Todos somos ahora un ladrillo más en el muro de la vergüenza. El vaticinio de la asimilación sociocultural no se enfocó a un proceso histórico en particular, sino a uno que comenzaba a gestarse pero que igual entonó melódicamente una proclama que amonestaba los abusos de un sistema político próximo a colapsar la estructura cotidiana del hombre común.

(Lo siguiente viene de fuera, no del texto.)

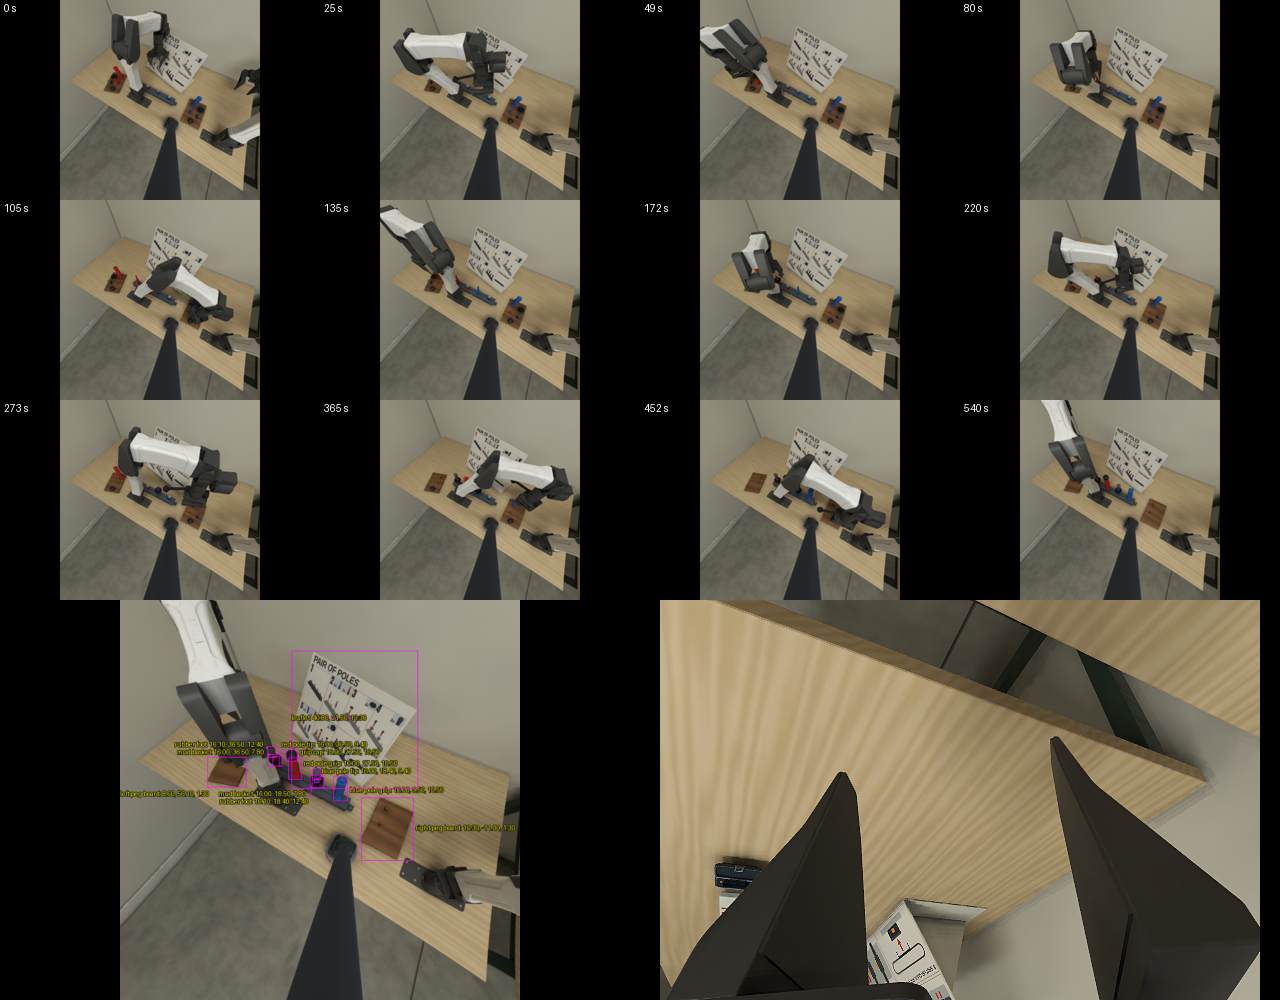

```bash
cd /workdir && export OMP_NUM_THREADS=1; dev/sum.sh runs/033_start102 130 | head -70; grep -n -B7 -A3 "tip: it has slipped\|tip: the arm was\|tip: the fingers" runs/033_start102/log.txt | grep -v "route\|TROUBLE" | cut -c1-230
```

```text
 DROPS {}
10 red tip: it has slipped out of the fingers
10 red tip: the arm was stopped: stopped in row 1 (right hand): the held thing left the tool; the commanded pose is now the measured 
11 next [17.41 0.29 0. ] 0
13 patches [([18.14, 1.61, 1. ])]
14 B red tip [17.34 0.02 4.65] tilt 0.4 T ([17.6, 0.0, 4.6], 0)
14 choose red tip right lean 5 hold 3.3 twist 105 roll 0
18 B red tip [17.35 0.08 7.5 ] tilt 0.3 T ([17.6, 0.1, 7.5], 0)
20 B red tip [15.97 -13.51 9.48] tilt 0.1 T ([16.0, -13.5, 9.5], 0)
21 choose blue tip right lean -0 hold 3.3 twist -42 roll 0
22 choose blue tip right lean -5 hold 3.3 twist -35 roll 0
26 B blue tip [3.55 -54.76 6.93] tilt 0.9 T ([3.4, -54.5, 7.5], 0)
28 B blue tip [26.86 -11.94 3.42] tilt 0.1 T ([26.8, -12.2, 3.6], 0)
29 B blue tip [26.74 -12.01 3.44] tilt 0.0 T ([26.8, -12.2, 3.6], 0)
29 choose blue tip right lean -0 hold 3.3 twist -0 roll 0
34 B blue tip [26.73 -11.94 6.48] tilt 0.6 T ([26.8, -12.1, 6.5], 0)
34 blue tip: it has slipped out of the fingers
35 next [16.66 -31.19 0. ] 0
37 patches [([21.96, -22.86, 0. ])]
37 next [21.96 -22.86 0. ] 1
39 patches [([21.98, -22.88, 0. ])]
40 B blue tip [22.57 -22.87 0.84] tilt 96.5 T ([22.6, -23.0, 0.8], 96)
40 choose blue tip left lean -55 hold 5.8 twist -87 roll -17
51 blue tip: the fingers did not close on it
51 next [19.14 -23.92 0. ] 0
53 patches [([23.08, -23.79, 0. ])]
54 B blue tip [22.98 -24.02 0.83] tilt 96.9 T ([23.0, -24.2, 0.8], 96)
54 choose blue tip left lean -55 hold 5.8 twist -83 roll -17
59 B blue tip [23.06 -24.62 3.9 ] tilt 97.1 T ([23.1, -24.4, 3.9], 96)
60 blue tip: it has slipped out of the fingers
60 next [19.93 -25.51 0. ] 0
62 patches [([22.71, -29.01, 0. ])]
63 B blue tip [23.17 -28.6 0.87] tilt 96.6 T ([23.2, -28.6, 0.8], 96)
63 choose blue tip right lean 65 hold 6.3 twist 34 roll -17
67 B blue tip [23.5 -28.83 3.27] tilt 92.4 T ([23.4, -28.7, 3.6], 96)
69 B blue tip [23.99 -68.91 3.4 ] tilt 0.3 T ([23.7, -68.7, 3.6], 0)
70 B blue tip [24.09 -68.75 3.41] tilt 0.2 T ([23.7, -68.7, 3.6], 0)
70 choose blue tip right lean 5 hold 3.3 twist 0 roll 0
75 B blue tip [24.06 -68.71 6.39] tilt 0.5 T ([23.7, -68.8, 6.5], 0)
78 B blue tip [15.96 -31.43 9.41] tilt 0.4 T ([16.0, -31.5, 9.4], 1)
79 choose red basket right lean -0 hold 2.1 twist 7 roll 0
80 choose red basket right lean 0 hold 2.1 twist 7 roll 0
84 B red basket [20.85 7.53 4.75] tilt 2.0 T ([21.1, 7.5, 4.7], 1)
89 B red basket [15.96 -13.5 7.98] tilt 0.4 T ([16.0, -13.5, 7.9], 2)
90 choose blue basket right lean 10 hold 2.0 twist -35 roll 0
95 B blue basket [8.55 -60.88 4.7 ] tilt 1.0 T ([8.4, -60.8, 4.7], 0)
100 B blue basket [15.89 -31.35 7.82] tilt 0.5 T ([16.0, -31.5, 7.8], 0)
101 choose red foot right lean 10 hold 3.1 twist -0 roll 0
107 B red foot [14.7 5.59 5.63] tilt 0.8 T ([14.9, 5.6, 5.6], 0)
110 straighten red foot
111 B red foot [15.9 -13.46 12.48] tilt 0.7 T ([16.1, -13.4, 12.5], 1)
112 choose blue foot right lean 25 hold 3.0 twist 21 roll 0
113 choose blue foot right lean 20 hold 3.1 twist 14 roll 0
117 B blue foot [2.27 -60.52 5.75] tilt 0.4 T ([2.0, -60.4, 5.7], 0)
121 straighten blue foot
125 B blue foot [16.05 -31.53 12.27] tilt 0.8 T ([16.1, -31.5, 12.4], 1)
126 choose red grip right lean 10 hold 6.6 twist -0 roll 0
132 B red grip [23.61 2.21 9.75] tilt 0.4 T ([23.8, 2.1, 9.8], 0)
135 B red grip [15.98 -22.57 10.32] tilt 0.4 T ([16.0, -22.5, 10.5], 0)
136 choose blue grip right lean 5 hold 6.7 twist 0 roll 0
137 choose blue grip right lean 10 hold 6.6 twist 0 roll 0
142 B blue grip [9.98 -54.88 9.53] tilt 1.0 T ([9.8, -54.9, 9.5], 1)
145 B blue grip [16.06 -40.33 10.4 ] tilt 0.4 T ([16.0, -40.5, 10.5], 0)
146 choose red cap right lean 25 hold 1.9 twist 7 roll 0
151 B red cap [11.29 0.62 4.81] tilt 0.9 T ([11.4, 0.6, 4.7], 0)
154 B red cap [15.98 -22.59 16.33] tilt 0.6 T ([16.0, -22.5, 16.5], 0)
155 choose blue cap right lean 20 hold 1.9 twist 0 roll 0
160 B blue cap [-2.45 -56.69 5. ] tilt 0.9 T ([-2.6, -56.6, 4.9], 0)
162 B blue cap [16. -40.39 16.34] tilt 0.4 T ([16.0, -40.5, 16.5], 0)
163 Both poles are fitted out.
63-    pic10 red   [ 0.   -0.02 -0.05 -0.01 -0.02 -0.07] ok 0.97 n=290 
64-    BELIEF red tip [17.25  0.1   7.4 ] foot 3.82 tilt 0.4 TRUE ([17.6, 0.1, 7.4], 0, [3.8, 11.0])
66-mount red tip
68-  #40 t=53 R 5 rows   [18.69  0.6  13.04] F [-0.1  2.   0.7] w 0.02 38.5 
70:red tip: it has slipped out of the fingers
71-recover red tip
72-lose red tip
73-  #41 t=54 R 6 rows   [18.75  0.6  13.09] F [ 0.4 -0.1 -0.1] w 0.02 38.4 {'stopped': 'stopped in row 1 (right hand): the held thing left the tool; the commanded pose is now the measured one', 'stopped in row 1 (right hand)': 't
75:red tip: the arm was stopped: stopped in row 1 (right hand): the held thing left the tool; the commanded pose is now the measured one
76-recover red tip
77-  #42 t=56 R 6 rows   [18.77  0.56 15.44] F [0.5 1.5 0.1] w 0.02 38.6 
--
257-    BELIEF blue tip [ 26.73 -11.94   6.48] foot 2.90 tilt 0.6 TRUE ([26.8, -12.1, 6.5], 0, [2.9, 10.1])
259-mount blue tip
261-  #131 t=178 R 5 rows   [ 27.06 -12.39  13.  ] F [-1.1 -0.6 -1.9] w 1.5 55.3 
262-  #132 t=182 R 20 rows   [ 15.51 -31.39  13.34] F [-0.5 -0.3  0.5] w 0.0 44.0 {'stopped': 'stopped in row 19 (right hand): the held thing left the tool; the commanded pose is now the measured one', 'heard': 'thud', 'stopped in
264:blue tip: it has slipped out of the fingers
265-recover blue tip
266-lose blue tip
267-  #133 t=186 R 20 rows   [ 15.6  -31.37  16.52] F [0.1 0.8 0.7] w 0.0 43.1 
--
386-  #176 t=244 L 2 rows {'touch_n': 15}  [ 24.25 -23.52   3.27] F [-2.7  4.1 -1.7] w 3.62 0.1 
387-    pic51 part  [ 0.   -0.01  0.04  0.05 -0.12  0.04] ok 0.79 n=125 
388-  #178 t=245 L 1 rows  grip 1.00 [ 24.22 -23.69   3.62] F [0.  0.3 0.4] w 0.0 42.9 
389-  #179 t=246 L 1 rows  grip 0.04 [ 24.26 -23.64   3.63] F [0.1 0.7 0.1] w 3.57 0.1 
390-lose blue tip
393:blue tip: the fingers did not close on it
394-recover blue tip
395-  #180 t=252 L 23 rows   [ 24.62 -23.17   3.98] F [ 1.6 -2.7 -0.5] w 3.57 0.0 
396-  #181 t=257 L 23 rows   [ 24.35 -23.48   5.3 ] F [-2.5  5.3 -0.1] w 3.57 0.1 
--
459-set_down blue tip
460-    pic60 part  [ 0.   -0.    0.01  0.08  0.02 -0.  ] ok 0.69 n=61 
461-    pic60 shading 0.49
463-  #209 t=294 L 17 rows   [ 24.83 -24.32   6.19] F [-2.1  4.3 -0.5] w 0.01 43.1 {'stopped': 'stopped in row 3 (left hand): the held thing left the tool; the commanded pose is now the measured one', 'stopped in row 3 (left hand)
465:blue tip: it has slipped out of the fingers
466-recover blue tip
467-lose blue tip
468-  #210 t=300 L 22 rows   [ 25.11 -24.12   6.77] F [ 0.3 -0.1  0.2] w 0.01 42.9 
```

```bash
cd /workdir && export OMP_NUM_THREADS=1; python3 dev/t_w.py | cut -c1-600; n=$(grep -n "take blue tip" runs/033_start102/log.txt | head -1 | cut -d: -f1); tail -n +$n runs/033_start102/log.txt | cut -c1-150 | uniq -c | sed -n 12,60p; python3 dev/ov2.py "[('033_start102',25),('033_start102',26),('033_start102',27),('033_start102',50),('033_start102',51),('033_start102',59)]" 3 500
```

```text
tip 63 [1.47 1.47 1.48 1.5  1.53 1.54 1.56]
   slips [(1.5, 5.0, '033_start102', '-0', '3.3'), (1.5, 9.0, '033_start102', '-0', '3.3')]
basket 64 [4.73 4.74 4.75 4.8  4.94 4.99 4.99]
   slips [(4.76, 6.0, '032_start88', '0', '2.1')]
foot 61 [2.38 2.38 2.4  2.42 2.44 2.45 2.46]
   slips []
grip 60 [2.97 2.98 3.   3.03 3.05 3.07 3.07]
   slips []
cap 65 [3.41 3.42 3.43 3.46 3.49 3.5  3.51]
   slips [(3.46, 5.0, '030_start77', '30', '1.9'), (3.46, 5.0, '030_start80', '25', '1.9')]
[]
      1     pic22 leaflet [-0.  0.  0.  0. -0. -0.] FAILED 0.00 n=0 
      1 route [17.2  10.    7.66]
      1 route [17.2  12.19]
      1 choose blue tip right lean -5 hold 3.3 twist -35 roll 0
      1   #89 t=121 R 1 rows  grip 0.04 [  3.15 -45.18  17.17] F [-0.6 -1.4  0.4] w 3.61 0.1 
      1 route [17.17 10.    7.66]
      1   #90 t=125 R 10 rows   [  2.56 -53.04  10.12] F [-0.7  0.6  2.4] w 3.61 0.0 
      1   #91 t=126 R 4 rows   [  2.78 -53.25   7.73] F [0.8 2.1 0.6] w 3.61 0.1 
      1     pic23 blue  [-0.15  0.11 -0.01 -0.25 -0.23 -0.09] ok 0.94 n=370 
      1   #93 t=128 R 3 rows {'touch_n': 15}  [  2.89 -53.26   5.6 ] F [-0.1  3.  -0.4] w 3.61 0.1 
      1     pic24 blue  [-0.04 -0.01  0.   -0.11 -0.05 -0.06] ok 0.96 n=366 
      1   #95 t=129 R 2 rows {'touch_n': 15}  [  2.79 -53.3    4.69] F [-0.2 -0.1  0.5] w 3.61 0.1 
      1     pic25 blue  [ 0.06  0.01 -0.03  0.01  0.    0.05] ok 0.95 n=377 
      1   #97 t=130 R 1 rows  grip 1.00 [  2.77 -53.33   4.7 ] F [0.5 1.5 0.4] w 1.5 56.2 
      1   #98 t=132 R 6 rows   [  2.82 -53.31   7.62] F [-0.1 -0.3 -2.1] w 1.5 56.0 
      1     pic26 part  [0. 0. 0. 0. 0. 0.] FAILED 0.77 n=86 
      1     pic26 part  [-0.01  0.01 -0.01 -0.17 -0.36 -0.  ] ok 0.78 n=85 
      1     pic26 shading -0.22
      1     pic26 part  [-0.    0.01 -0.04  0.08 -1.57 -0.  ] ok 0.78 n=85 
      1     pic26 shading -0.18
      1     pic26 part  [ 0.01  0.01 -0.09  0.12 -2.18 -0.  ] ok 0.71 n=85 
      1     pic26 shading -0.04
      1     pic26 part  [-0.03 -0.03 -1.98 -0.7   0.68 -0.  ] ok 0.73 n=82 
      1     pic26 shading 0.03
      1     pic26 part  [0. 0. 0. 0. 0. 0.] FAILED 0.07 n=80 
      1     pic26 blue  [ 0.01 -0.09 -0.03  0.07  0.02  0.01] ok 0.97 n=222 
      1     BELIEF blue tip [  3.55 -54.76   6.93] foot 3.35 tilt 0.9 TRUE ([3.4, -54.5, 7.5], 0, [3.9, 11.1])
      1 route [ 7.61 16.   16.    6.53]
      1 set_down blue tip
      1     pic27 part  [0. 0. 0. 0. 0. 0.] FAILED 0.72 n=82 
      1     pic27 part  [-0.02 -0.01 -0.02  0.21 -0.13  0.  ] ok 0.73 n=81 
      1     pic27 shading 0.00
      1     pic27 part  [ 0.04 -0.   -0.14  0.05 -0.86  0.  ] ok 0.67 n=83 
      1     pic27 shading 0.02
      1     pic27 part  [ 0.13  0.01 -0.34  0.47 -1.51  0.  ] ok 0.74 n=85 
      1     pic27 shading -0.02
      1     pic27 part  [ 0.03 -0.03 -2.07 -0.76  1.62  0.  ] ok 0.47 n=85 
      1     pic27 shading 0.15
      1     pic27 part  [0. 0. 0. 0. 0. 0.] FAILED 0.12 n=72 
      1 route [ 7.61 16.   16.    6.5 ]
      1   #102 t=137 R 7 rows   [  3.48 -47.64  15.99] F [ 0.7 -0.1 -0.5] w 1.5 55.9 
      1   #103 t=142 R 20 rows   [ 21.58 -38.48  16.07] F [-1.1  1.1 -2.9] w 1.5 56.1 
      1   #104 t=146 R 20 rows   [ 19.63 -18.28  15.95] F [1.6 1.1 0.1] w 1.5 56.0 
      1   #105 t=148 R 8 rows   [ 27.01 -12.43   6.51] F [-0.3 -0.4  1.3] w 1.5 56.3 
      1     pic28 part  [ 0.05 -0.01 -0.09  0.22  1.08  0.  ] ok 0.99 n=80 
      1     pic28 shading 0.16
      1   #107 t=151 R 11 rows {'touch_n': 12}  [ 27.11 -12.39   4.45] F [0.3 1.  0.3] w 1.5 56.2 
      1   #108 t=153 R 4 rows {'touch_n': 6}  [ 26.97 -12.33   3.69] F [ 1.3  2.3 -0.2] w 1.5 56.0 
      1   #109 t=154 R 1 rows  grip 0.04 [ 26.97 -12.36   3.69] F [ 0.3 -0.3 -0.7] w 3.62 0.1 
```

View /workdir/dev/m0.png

En 1979 el grupo de rock progresivo Pink Floyd lanzó su icónico álbum “The Wall” como resultado de la metamorfosis sufrida en sus doctrinas gubernamentales cuando Margaret Thatcher comenzó a funcionar como una Ministra populista con una política exterior radical y riesgosa. Londres comenzó a sumirse gradualmente en el caos constitucional y la música fue la trova cronista que despojó de su concepción lírica figurativa en una furiosa representación del momento. Pink Floyd retrató mejor que nadie dicho proceso con ese álbum, el cual procesaba una historia coherente de su tiempo de forma tan clara y poderosa a través de una narrativa organizada con inicio, desarrollo y clímax que una transición cinematográfica bien podría considerarse como inevitable.
El director Alan Parker (“Expreso de Medianoche”, “Alas de Libertad”, “Mississippi en Llamas”), uno de los grandes entendidos sobre la integración musical en filmes habiendo dirigido cintas donde las armonías y el canto jugaban roles integrales (“Fama”, “Bugsy Malone”), comprendió que el relato producido en acetato por el grupo trascendía no por la naturaleza inconforme, rebelde y trasgresora de sus letras, sino por la honesta representación de una sociedad sumida en un proceso ideológicamente entrópico. Su aproximación al álbum fue uno igualmente rompedor, mezclando una línea de discurso diáfana con un personaje principal que desintegrará su sustancia arquetípica mediante la búsqueda de la involución más individualizada a través de un recorrido psicológico, dramático y animado (gracias a la participación del ácido y punzante cartonista político Gerald Scarfe) que demuele toda representación del cine musical hasta el momento. Para la audiencia, fue como el ponerse en la piel de un alienígena que arribaba al Planeta Nietszche, cuyos habitantes han perdido la noción de lo que antes los constituía como humanos hasta transfigurarse en estado de condición humana pura, pero explicados a través de la prodigiosa plástica de este portentoso filme.
Pink (interpretado con un brío pasmoso por Bob Geldof) es el narrador omnisciente de la cinta y todo un producto de su generación: su padre muere en la Segunda Guerra Mundial mientras su infancia es lacerada tanto por los constantes ataques por parte de tormentosas figuras académicas de la vieja y peor escuela ante el gusto del chico por escribir poemas en clase, como por su sobreprotectora madre, quien lo consiente al punto del hartazgo. Al crecer produce un proceso de desengaño dedicando su vida la música, emancipándose de su existencia previa y triunfando como una estrella del rock. Un matrimonio trunco, soledad inaudita y los demonios de su pasado lo llevarán a un proceso de depuración existencial (el amor y el arte son las armas más afiladas que puedan existir), abasteciendo a su mente de fantasías megalómanas que producen combustible narrativo para el filme como alegorías y símbolos ricos en interpretación sobre los peligros de las políticas fascistoides que embelesaban a los sistemas institucionales occidentales por su feroz eficacia en la propagación de dogmas alimenticios a regímenes monomaniacos. Sueños de violencia, sometimiento y marchas de martillos sobre ciudades arruinadas que no eran más que lecturas creativas sobre el alma y su paso por la deconstrucción sociopolítica musical. Es aquí cuando el texto se convierte en propuesta y tanto el director Parker, como Roger Waters, perpetrador intelectual de toda esta maravillosa locura, transforman el espectáculo en un argumento cabal que ha logrado perdurar hasta este momento, donde el muro es una realidad tanto física como simbólicamente y todos somos su argamasa y materia de construcción, consumidos en ese fuego bélico con trincheras de opinión disfrazadas de red social. La mímesis, la mimética y su némesis: el libre pensamiento capaz de derrocar al conformismo.
Los acontecimientos recientes tan solo han validado lo que esta producción planteaba hipotéticamente, y ante ello, el espectador y todo ente pensante sólo puede gritar con confusión y rabia: “NO necesitamos educación…NO necesitamos control mental… NO requerimos oscuro sarcasmo en el salón… ¡Oiga, Maestro … Deje a esos chicos en paz!”. YEAH!